Luiz Paulo Barreto*
O federalismo brasileiro é marcado pela aliança indissolúvel entre União, estados-membros, Distrito Federal e municípios, cujo objetivo é permitir a estabilização das relações entre esses entes federados, necessária em decorrência da descentralização política, da autonomia federativa e da consequente incidência de diversas ordens jurídicas sobre o mesmo território, características próprias do modelo federativo.
A Federação no direito brasileiro remonta à época da República e é consagrada logo no artigo 1º da Constituição Federal de 1988 como a forma de Estado adotada no Brasil. A importância do princípio federativo extrai-se, ainda, da sua previsão como cláusula pétrea, no artigo 60, § 4º, inciso I, da Constituição Federal, que significa a sua inalterabilidade, ainda que por emendas à Constituição.
A intervenção federal, instituto próprio do Estado federal, consiste no afastamento temporário da autonomia do ente federativo para garantir a unidade federativa, a integração nacional ou, em outros termos, o restabelecimento da ordem constitucional. Trata-se, assim, de instrumento que configura a antítese da autonomia dos entes federados, característica marcante da Federação, devendo ser, portanto, utilizado apenas como medida excepcional, nas hipóteses em que outros meios não se mostrem eficazes para solucionar o problema.
A decretação de intervenção é da competência do presidente da República, cabendo somente nos casos taxativamente previstos na Constituição Federal. A depender da hipótese constitucionalmente estabelecida, a intervenção pode ser espontânea, quando o ato for praticado por iniciativa própria do presidente, ou provocada, quando se der por solicitação de outro Poder ou por requisição do Supremo Tribunal Federal ou do Superior Tribunal de Justiça.
O atual pedido de intervenção federal no Distrito Federal, feito pelo Procurador-Geral da República junto à Suprema Corte (IF 5179), alcança os poderes Executivo e Legislativo do Distrito Federal, tendo como pressuposto a violação de princípios constitucionais sensíveis, mais precisamente a forma republicana, o sistema representativo e o regime democrático, tendo em vista ser fundamento da República como forma de governo a não-patrimonialização do poder e sua não-disposição a serviço de pessoas (1).

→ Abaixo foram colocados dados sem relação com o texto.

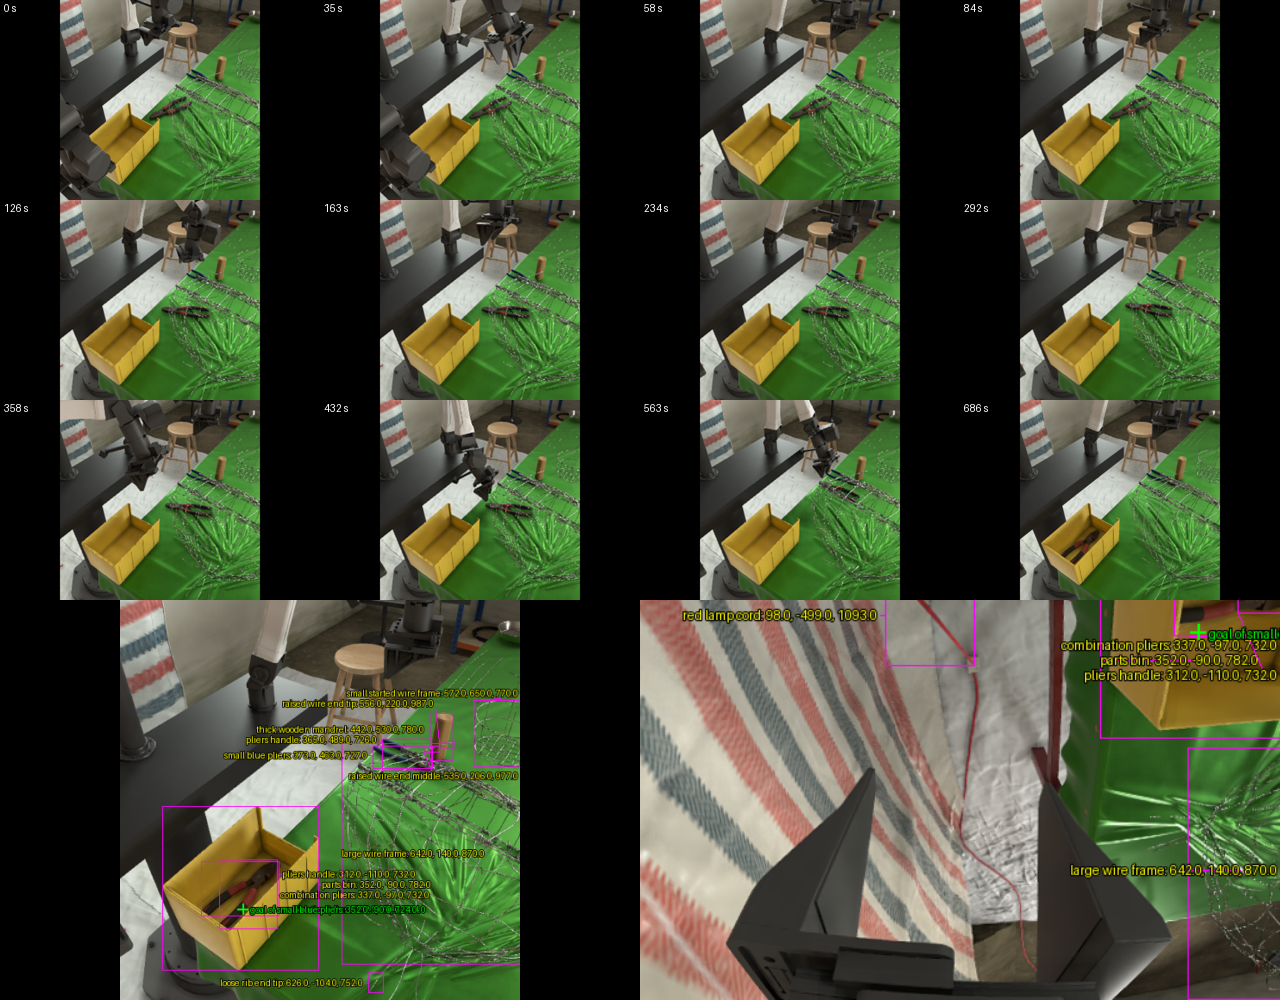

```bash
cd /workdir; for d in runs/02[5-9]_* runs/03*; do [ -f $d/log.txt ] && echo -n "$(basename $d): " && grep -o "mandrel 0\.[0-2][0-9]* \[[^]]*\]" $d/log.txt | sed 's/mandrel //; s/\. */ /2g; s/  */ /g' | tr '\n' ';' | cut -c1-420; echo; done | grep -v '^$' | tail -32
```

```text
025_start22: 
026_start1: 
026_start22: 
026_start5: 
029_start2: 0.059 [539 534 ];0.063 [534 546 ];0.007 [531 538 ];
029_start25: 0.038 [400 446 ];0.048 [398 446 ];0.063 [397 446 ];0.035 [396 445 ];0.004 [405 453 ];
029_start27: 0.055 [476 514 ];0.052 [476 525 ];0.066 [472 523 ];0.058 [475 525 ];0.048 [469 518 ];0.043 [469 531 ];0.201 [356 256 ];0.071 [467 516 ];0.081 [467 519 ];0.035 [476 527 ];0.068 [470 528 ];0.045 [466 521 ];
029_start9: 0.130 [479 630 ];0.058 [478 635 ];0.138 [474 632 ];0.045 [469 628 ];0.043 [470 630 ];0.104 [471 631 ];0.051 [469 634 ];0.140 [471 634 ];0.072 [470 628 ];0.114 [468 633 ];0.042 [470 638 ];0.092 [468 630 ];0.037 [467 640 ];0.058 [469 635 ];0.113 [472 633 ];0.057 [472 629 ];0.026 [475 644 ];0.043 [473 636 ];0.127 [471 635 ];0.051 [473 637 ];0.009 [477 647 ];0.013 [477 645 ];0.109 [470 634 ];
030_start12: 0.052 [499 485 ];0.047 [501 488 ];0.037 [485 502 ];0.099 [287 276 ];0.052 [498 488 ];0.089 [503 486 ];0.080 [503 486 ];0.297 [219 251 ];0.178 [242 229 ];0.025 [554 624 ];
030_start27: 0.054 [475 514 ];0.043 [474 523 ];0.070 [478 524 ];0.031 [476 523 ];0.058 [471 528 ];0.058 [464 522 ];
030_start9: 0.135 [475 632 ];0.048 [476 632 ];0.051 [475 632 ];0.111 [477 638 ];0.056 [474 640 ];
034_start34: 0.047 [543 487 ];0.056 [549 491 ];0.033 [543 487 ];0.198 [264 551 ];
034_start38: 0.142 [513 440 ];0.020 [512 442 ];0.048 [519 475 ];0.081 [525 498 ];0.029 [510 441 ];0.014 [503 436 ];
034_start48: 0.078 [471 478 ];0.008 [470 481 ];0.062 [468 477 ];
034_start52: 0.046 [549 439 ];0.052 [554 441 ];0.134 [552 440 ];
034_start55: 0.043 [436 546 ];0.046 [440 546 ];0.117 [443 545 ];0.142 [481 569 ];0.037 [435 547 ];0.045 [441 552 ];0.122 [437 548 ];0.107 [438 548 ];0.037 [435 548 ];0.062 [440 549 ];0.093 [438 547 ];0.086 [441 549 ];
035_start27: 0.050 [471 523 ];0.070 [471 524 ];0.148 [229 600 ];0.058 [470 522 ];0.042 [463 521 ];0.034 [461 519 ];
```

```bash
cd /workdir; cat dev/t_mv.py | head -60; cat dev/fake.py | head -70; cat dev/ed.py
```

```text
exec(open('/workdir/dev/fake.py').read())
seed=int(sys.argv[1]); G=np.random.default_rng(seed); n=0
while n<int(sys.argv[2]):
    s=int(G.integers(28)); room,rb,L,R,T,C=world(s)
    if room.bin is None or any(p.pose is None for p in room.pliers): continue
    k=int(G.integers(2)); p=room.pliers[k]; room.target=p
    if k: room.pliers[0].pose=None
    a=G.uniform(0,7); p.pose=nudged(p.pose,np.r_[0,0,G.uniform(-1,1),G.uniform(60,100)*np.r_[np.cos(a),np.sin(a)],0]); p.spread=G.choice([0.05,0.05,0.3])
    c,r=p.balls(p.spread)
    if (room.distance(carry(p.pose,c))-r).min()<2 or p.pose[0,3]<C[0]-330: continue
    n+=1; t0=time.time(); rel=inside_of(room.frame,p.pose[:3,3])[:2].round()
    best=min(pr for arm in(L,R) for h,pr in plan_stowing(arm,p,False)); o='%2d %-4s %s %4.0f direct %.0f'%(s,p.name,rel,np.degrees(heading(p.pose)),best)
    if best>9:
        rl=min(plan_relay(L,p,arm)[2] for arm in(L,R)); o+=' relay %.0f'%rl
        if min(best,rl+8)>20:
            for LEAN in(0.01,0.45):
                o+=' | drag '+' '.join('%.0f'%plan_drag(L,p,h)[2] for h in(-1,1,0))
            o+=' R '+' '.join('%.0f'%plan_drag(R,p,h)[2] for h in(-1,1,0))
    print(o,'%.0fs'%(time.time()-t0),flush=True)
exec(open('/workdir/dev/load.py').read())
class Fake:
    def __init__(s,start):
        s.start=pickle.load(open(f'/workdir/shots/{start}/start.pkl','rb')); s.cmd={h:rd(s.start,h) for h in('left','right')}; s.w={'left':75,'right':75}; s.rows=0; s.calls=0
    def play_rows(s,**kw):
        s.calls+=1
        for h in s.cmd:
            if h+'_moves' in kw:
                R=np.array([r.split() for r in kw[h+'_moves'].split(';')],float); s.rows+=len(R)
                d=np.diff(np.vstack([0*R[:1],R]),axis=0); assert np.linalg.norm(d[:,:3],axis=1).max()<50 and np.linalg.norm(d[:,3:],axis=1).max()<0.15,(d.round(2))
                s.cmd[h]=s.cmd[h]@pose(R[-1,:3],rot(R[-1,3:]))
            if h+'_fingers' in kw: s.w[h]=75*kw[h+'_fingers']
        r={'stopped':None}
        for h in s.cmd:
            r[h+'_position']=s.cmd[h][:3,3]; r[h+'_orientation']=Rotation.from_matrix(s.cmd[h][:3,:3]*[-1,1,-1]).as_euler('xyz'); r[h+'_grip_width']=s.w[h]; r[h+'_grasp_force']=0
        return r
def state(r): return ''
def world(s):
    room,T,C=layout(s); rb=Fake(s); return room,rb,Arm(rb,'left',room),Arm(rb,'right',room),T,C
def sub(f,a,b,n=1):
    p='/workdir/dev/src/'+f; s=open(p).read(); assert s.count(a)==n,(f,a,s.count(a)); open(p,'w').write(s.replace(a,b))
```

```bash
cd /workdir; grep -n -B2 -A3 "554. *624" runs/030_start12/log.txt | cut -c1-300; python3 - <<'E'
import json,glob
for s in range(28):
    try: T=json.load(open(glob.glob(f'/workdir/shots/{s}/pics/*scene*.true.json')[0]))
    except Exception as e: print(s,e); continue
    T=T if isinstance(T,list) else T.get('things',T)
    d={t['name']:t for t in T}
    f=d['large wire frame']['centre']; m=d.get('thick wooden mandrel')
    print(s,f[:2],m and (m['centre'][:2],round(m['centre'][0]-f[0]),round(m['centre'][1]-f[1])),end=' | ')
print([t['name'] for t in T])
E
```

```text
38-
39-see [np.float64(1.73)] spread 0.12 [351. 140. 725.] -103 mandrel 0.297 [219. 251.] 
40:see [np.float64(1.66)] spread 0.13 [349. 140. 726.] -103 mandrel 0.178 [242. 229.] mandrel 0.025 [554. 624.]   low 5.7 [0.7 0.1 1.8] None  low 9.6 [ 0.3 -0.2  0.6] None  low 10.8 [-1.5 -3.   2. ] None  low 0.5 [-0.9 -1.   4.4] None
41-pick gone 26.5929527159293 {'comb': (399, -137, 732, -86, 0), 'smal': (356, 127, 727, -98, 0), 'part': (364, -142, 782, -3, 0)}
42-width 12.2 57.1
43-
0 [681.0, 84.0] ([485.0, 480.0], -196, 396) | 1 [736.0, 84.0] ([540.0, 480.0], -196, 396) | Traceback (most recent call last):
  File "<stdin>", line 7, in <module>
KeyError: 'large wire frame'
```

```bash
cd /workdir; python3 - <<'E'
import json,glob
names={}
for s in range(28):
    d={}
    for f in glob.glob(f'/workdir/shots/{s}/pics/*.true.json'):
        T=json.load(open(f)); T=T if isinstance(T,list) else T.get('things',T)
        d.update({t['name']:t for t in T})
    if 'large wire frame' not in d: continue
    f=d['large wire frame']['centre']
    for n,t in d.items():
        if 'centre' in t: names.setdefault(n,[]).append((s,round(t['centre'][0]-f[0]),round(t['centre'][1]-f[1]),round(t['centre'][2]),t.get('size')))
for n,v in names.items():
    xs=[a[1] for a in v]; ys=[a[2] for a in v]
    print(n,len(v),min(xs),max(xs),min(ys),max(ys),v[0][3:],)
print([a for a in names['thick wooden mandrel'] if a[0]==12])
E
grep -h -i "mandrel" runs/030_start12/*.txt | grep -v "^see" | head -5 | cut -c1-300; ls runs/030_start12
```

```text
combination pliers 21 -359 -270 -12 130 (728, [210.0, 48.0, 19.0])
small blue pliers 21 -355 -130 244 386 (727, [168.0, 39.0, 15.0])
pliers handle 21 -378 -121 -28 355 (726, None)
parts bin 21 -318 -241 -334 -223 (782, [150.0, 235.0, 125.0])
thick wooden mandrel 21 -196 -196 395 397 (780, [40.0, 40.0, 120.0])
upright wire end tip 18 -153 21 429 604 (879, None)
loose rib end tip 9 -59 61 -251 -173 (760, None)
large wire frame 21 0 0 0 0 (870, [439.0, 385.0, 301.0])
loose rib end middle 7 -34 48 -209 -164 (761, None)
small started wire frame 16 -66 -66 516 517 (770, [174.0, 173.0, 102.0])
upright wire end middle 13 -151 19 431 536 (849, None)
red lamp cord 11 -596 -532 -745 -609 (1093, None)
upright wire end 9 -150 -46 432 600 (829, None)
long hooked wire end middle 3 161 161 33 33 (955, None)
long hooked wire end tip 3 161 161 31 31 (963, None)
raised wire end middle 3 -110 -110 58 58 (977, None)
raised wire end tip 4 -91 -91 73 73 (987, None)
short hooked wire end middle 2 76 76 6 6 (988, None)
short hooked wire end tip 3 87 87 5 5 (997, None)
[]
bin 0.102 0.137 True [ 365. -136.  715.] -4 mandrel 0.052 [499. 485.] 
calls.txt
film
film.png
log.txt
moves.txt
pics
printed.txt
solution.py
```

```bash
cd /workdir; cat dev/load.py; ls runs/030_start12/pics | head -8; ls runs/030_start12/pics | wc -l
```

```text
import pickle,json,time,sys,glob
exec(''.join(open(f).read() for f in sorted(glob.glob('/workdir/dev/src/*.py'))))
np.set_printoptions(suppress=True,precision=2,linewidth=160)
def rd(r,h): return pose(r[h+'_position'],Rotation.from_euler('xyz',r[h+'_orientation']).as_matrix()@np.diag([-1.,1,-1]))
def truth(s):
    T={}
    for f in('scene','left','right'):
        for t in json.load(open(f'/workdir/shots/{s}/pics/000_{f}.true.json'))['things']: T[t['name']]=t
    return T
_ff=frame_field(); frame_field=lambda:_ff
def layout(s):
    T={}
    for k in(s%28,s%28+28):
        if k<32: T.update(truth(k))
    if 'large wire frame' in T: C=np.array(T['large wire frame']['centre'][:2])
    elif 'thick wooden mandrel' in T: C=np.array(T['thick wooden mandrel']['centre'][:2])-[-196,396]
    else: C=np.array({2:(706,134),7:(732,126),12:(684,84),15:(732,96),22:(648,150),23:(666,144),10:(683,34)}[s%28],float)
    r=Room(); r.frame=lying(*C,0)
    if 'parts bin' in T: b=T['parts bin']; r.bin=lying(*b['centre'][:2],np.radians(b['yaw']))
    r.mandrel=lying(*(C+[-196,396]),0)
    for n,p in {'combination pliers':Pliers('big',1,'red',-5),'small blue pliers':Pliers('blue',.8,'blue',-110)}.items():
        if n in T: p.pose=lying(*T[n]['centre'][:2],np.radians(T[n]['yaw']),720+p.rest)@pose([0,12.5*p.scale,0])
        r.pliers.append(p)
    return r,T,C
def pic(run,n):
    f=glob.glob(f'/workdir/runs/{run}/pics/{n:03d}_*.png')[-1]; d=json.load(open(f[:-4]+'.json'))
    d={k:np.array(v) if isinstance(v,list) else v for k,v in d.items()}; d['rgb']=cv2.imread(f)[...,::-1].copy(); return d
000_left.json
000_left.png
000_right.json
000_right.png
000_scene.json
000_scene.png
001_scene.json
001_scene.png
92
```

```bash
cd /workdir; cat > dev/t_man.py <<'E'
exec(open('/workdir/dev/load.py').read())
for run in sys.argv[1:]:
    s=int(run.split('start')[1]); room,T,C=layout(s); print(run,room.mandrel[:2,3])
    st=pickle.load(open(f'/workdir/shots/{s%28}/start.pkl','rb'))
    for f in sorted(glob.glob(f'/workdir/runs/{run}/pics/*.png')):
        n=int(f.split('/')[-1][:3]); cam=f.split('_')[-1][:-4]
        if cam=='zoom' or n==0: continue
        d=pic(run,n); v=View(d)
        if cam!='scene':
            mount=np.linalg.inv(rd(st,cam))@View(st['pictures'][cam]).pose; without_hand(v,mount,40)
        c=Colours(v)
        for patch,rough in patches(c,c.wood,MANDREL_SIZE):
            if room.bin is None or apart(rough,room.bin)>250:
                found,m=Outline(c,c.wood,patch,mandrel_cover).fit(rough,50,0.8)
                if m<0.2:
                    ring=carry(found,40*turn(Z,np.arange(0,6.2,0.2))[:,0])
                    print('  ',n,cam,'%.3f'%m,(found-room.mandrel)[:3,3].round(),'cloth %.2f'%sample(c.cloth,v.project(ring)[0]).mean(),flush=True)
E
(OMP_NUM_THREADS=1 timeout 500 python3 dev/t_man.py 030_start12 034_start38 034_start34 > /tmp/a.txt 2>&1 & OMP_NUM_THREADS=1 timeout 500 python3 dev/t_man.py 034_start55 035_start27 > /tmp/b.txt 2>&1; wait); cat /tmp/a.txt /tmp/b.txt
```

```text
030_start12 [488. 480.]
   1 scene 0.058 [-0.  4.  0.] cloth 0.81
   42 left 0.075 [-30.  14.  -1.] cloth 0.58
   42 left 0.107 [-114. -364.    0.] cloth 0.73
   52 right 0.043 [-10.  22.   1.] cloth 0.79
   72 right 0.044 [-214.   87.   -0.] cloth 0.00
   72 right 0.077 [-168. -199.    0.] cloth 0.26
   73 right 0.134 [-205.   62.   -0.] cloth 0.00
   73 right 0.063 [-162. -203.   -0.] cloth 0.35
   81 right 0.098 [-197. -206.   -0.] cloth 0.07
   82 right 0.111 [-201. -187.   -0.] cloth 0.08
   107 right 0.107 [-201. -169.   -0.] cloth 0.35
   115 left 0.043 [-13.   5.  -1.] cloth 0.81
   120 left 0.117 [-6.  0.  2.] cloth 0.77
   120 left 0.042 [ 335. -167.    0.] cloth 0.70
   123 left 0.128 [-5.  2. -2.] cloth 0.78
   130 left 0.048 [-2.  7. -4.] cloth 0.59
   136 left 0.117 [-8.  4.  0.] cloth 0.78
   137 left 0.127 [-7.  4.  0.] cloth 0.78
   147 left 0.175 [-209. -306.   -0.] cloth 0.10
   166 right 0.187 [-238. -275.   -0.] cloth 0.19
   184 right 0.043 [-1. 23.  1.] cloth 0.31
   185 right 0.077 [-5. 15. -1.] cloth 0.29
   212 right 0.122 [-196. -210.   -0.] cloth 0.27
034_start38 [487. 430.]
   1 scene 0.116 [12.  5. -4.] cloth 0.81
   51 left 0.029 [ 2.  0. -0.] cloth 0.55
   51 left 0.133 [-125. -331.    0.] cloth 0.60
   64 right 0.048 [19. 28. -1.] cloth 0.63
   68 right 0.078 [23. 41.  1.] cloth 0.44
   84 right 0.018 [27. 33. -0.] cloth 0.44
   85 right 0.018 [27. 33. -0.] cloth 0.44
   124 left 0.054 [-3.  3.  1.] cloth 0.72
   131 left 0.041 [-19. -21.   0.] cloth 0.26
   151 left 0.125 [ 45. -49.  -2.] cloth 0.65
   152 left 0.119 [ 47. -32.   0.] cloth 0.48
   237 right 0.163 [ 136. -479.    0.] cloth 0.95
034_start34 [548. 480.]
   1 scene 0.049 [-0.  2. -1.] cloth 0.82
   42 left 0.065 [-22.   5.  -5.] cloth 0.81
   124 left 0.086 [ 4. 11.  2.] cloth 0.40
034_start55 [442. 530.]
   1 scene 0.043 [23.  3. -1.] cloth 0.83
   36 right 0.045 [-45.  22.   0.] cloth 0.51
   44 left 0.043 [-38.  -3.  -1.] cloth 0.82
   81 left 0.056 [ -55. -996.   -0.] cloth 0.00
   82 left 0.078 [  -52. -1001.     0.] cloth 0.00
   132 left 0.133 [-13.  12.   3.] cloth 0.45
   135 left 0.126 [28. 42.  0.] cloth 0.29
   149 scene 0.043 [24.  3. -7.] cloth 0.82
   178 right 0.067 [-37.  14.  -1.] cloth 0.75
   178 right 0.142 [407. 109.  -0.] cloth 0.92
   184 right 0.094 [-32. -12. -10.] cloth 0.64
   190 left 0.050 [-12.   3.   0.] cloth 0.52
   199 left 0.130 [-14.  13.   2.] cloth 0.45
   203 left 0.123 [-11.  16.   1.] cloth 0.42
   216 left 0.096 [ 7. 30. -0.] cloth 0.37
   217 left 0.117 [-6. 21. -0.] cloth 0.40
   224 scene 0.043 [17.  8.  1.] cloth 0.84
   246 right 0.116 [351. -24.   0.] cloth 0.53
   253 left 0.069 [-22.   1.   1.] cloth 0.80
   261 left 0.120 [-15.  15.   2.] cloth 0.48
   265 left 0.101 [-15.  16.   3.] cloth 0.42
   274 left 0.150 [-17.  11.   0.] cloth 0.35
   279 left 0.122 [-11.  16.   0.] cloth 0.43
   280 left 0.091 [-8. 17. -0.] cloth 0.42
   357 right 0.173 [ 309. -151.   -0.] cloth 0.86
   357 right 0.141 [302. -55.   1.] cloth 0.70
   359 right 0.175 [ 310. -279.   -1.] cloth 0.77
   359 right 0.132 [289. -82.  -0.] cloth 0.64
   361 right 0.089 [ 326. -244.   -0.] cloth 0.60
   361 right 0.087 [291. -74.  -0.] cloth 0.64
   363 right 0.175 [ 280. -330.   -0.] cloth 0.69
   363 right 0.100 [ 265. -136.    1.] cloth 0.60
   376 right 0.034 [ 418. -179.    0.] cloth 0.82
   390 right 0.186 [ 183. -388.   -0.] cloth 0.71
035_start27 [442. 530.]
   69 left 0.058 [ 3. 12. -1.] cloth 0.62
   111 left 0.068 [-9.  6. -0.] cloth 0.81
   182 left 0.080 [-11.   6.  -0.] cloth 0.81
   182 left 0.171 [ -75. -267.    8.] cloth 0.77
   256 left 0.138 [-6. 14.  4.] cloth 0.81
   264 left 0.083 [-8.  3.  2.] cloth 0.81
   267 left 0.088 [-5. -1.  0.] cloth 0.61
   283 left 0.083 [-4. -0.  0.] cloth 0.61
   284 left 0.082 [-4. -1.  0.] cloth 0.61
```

A partir do eventual deferimento, pelo STF, do pedido de intervenção, que provavelmente abordará a questão da constitucionalidade da ordem sucessória estabelecida na Lei Orgânica do Distrito Federal, caberá ao presidente da República a adoção das providências no sentido de dar cumprimento à decisão, a começar pela edição de decreto no qual se especificará a amplitude, o prazo da medida, as condições da sua execução e a nomeação de interventor, se couber.
Importante consignar que a decretação de intervenção federal é medida excepcional e inédita no Estado brasileiro, no período pós-democratização, e que é precedida, necessariamente, da observância de um rito definido no próprio texto da Constituição.
Dessa forma, as medidas interventivas a serem eventualmente adotadas pelos órgãos competentes dos poderes da República serão concretizadas ao seu tempo, restando, por ora, ao Poder Executivo Federal auxiliar na garantia da manutenção da ordem pública no Distrito Federal e colocar-se à disposição das autoridades locais para, nos limites do ordenamento jurídico, proceder ao auxílio necessário à garantia dos direitos dos cidadãos aqui residentes.
No mais, assim como a população do Distrito Federal e o povo brasileiro, o Poder Executivo Federal aguarda a decisão do Supremo Tribunal Federal, colocando-se de prontidão para executá-la da forma que melhor propicie a superação desse lamentável episódio da política nacional.
_________________________________________*Ministro da Justiça
(1) SILVA, José Afonso. Curso de direito constitucional positivo, 24. ed. ver. e atual. São Paulo: Malheiros, 2005. p. 103.